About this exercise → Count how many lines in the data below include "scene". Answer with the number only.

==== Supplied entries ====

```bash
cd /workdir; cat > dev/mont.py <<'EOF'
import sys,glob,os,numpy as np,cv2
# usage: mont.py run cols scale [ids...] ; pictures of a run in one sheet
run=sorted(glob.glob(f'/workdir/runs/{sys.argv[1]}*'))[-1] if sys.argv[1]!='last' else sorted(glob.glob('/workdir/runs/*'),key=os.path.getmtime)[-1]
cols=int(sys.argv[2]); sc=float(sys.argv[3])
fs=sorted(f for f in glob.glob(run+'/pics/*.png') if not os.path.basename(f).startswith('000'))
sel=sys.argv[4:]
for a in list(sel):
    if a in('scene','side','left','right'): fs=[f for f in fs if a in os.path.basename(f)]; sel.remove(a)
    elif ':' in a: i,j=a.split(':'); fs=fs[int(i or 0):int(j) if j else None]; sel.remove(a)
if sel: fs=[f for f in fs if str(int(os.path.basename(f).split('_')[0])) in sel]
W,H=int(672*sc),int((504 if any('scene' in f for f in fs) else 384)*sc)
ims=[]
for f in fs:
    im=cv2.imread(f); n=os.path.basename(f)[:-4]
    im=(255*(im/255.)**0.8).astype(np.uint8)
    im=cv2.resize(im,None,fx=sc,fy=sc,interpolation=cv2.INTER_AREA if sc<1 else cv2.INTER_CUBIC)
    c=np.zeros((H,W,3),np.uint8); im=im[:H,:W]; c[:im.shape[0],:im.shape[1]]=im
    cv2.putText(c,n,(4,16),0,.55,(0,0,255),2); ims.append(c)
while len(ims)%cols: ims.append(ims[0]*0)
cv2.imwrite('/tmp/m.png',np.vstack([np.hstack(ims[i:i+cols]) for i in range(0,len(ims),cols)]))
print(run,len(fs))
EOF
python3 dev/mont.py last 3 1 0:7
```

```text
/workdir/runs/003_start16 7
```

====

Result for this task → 2